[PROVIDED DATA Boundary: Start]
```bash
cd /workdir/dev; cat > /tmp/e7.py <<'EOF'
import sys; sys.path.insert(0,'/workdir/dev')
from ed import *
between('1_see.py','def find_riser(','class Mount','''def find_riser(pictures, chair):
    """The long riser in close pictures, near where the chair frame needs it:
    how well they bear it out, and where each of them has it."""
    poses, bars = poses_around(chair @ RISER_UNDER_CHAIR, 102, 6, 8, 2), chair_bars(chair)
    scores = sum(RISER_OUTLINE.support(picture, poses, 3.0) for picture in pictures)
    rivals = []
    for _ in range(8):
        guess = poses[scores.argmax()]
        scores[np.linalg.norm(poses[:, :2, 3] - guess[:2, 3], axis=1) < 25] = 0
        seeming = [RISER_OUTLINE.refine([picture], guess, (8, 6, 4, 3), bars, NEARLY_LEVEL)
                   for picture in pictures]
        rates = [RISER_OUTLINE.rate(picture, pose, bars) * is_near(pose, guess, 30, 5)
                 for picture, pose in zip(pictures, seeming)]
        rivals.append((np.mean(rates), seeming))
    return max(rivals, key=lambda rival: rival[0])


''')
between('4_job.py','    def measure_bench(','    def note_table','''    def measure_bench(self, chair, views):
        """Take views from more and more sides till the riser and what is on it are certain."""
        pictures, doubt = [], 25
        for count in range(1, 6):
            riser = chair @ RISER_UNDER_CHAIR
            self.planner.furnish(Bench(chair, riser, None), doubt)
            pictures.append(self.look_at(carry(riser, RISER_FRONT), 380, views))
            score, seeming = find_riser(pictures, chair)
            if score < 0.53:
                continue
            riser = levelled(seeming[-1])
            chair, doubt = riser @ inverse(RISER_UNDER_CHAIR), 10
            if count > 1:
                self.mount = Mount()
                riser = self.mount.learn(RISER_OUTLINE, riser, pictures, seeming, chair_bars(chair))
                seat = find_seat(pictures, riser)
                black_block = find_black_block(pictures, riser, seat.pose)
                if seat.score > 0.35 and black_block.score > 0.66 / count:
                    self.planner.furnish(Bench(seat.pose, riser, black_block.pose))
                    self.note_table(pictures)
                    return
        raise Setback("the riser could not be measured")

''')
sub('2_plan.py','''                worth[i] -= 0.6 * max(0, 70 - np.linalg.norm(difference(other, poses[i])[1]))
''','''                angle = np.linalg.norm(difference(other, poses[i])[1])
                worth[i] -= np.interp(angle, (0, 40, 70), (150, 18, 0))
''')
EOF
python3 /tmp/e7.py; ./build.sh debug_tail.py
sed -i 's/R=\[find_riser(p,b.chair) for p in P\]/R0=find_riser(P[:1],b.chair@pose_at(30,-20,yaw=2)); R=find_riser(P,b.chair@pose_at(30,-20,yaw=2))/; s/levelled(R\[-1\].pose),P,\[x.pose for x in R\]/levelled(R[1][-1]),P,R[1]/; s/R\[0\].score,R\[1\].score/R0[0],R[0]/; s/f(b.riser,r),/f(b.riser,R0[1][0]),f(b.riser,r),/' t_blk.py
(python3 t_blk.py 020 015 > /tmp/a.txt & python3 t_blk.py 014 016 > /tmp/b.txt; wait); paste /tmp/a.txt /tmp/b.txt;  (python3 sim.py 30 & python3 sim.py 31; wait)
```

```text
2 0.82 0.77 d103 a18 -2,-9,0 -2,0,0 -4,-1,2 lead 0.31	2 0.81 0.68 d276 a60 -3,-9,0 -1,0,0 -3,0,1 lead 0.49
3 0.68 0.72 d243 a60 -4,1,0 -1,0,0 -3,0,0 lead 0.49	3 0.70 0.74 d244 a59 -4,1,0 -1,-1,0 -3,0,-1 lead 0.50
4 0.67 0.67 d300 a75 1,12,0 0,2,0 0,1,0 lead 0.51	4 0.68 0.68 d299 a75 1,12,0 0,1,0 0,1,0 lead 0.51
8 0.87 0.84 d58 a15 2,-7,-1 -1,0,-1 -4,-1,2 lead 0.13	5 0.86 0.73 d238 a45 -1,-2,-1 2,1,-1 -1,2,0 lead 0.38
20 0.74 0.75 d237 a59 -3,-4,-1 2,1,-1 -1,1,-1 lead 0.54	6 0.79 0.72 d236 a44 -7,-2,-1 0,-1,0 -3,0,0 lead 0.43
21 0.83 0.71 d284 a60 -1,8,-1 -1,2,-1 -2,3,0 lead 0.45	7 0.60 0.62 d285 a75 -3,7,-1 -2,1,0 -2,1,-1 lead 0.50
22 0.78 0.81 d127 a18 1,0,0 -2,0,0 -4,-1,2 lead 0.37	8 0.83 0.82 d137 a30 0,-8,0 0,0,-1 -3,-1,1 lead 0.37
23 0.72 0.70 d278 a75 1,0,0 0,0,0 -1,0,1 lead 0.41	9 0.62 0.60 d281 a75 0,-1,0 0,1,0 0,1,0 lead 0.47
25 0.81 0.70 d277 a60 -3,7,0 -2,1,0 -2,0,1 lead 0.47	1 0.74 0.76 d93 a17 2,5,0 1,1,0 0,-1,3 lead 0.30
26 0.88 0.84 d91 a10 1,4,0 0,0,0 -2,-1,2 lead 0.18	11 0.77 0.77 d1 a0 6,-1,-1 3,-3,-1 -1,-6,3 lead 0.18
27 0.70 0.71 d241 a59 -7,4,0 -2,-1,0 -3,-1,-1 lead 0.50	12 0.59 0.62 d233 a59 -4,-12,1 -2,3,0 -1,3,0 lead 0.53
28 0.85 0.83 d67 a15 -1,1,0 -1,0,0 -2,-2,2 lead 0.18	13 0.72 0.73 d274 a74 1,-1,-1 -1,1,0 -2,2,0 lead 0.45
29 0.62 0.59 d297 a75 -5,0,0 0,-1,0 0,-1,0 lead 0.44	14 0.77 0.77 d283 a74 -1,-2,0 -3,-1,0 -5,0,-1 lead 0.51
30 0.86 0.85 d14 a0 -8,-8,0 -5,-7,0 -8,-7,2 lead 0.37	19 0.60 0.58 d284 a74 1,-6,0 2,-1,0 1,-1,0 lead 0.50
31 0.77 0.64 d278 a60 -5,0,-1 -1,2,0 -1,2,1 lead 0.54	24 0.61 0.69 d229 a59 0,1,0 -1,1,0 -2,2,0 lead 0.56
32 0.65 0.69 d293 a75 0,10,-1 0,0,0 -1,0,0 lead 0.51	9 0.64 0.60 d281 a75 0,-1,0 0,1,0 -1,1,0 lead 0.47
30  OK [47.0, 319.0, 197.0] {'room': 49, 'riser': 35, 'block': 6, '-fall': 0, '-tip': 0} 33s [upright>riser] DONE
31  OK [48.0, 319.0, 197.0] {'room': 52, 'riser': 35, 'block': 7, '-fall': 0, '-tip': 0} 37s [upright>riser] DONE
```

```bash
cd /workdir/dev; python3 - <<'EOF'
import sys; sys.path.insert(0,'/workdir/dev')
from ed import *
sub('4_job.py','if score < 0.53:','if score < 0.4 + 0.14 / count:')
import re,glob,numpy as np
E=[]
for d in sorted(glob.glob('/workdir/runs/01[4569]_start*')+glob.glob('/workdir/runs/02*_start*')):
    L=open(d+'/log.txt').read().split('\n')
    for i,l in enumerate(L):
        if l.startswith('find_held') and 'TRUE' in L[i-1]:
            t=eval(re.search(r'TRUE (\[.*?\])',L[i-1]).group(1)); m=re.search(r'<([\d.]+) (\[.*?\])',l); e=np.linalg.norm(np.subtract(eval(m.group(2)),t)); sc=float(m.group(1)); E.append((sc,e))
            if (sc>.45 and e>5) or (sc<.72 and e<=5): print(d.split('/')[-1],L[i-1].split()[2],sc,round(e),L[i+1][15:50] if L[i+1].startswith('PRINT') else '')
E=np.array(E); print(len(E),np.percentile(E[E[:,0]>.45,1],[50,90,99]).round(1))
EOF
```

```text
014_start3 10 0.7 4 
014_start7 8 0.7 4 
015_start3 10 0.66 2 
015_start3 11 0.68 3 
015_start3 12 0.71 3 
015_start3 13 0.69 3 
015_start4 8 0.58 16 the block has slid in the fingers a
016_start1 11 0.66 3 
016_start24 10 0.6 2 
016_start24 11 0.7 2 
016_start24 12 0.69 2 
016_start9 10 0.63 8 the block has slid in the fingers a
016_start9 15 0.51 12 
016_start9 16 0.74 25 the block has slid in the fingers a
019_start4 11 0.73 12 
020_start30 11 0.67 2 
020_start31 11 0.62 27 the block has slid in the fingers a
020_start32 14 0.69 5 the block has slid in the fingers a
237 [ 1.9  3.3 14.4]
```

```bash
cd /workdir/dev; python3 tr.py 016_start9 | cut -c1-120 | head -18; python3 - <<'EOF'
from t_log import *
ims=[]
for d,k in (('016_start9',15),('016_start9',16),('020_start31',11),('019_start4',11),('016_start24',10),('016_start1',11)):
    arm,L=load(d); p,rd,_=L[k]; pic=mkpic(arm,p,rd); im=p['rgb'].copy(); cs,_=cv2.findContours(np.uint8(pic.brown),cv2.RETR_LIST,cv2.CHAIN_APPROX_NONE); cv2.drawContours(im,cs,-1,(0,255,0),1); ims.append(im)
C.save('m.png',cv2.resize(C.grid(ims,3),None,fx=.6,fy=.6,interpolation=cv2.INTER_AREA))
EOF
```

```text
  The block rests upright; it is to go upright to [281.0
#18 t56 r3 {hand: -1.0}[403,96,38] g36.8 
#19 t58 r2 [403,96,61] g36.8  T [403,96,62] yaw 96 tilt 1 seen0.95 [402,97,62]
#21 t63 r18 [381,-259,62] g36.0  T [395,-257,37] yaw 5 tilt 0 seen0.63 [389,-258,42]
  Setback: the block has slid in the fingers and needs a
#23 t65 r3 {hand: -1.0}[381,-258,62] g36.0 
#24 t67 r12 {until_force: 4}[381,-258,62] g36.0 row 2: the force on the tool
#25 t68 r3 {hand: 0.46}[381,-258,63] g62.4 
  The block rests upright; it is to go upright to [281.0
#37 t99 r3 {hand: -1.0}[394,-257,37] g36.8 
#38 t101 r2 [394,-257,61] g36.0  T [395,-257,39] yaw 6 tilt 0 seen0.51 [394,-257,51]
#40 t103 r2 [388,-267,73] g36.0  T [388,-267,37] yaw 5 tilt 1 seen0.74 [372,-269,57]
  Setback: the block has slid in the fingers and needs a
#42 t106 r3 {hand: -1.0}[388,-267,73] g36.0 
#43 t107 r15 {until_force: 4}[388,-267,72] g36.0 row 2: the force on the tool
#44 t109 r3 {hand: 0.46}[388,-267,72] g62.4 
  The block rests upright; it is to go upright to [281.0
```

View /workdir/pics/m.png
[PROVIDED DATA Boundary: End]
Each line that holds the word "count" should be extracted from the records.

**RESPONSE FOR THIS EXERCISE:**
        for count in range(1, 6):
            if count > 1:
                if seat.score > 0.35 and black_block.score > 0.66 / count:
sub('4_job.py','if score < 0.53:','if score < 0.4 + 0.14 / count:')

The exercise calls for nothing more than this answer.